By Howard Schneider
WASHINGTON (Reuters) – High inflation has made it harder to pay the bills, roiled retirement plans, and led people to curb travel and watch the thermostat.
Turns out it is also freaking them out in a broad and often intense way according to new U.S. Census household survey data that has begun including more questions on rising prices.
According to the latest version of the Census’ Household Pulse survey about 65% of U.S. adults found rising prices either “very” or “moderately” stressful.

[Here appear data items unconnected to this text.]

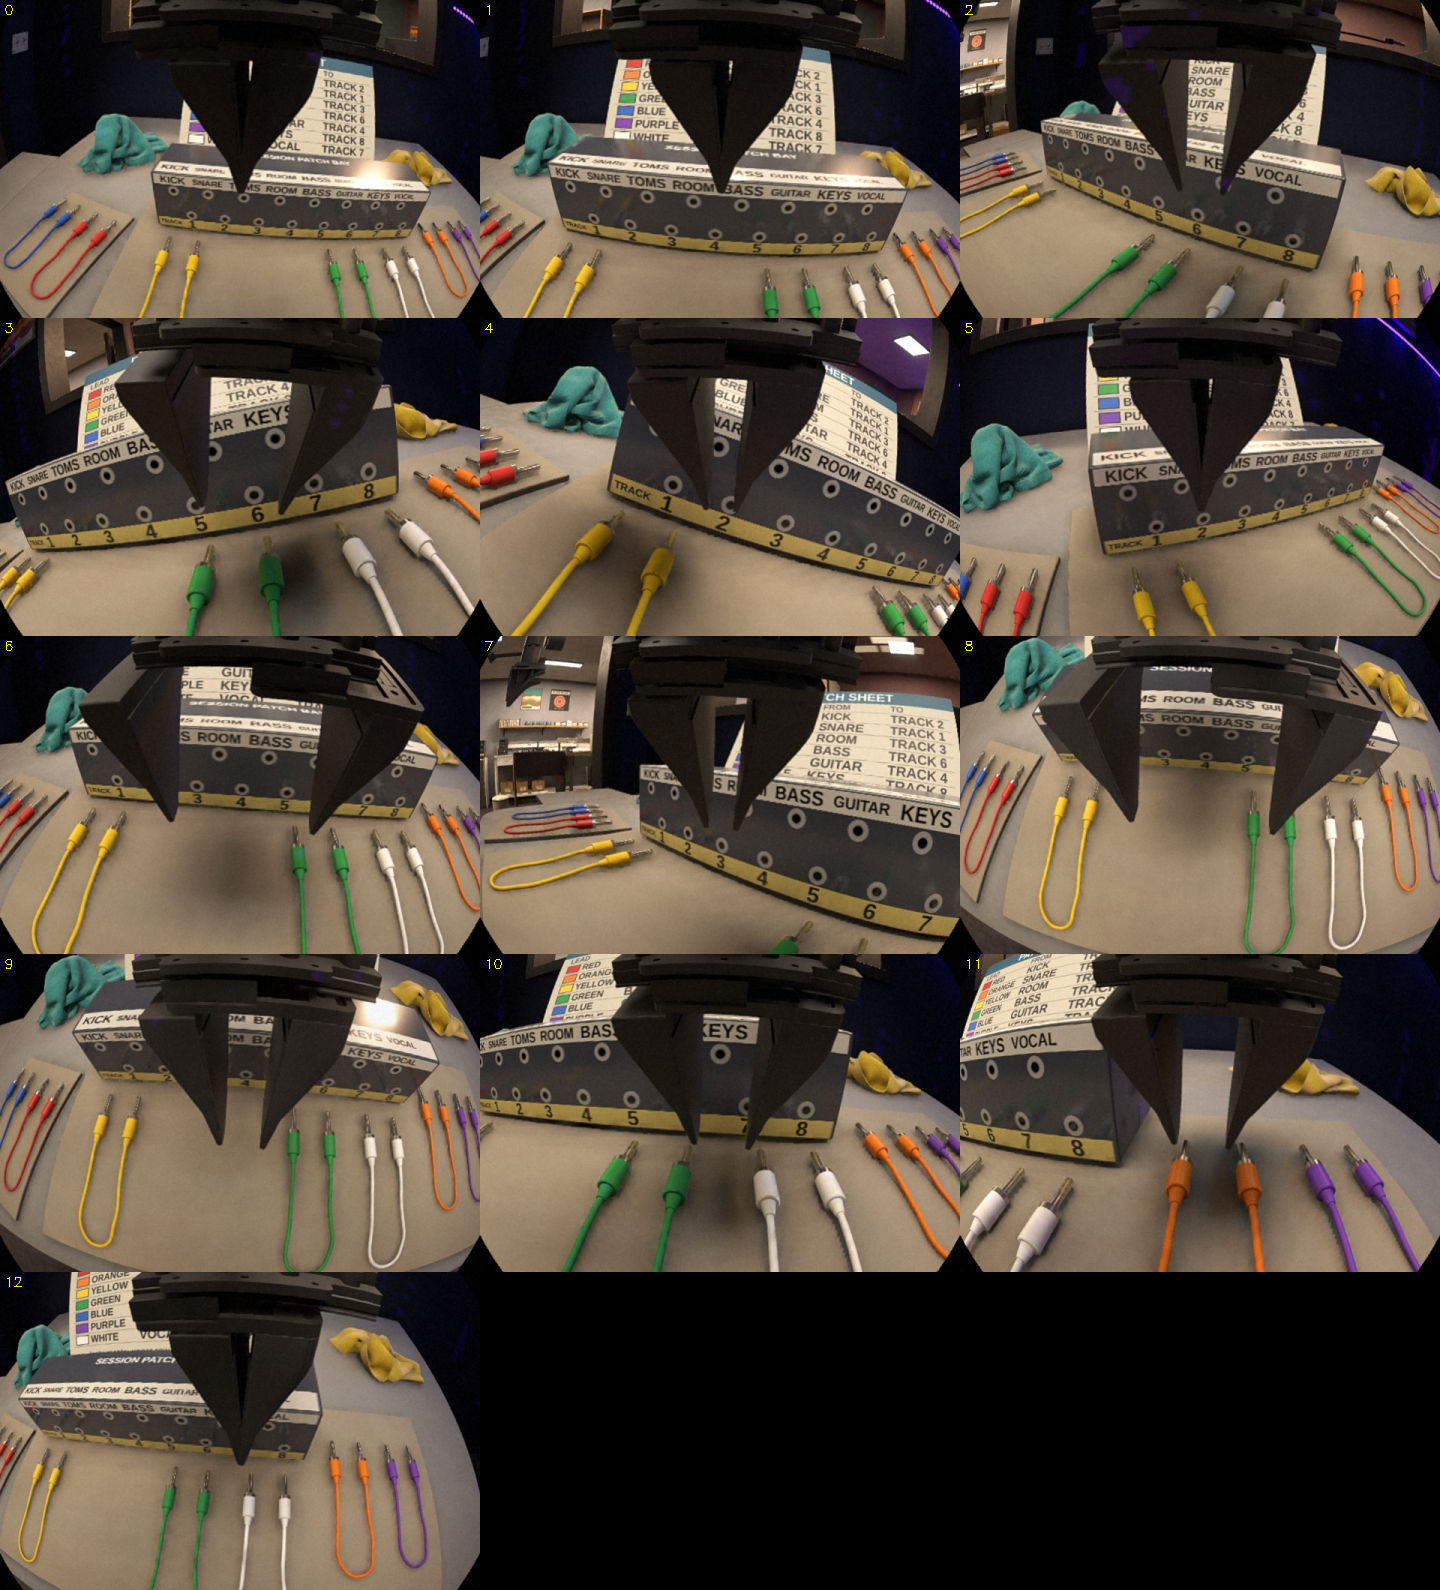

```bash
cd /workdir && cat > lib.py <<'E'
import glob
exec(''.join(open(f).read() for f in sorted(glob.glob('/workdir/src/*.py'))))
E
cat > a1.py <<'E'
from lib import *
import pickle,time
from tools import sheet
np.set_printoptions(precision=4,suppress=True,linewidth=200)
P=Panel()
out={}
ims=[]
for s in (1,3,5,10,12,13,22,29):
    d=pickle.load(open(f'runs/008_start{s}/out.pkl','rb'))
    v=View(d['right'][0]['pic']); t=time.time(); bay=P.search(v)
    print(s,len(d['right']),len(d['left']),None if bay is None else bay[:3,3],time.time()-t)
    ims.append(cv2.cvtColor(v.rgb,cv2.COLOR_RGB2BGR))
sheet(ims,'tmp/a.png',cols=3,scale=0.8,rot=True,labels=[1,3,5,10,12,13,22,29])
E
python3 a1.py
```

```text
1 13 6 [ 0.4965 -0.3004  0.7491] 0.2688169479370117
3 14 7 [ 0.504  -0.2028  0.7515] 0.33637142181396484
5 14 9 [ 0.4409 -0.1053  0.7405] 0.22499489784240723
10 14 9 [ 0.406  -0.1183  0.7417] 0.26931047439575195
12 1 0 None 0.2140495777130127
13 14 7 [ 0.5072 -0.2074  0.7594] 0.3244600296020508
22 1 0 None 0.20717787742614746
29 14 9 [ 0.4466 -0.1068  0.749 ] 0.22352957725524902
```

Stress over rising prices was slightly higher for Hispanic and Black adults. It was lower among those with a college degree, at about 54%, and perhaps not surprisingly varied sharply by income. More than 80% of those earning under $50,000 annually found current inflation stressful; it was less than 38% for those earning more than $200,000.
Graphic: Stressed by inflation Stressed by inflation – https://graphics.reuters.com/USA-FED/INFLATION/lgpdwrxqovo/chart.png
The Census bureau began the Household Pulse survey early in the pandemic to try to monitor fast-changing health, social and economic trends in close to real time, with data collected and released with more frequency than its other population estimates. The questions have changed over time based on emerging trends like working from home.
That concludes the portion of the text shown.